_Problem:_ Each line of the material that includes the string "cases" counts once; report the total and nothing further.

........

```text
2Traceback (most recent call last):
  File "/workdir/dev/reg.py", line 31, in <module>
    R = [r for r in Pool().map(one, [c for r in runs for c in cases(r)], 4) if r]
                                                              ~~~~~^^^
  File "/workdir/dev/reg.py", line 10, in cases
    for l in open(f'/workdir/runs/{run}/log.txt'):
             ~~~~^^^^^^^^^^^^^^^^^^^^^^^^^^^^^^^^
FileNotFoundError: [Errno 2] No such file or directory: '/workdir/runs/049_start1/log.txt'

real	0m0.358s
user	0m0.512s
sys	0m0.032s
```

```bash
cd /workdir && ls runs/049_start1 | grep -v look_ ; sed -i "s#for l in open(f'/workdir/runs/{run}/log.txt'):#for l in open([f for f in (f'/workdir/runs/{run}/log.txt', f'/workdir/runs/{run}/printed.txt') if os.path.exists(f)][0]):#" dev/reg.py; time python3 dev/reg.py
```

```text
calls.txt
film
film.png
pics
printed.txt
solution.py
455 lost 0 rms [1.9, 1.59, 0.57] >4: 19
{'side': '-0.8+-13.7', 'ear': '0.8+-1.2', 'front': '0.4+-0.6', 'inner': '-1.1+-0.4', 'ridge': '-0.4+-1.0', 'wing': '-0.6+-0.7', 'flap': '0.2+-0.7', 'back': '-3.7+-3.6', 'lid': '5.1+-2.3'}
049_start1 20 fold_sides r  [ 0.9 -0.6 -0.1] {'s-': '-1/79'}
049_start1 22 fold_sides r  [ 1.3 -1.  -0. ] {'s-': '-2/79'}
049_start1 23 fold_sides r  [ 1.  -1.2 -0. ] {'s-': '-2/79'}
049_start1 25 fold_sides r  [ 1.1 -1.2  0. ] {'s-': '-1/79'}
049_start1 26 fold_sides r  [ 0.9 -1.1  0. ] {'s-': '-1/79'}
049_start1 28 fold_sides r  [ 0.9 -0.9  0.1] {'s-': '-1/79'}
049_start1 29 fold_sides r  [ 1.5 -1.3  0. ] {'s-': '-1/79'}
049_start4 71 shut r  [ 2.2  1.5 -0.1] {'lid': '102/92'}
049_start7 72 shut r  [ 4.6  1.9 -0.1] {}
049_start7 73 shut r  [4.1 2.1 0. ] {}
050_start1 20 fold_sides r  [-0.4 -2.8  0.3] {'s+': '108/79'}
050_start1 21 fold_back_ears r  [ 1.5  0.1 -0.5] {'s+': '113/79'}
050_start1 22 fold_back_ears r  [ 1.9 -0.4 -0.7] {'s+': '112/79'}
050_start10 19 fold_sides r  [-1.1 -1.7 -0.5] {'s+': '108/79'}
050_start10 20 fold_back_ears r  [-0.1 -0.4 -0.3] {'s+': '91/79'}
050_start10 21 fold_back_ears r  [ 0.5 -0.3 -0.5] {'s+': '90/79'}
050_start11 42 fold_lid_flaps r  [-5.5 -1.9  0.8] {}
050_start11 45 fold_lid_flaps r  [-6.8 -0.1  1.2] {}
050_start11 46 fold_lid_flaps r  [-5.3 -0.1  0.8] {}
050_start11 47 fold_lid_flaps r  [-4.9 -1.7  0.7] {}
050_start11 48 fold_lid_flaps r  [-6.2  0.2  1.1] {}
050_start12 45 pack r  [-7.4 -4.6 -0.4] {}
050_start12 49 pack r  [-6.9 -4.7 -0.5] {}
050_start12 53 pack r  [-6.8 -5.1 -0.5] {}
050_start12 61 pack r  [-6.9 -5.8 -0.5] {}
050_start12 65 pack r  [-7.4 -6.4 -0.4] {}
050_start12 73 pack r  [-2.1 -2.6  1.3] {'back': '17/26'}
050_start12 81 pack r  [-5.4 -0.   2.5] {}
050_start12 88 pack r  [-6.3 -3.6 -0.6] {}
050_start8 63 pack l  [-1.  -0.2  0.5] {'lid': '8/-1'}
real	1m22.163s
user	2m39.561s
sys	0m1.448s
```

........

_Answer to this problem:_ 2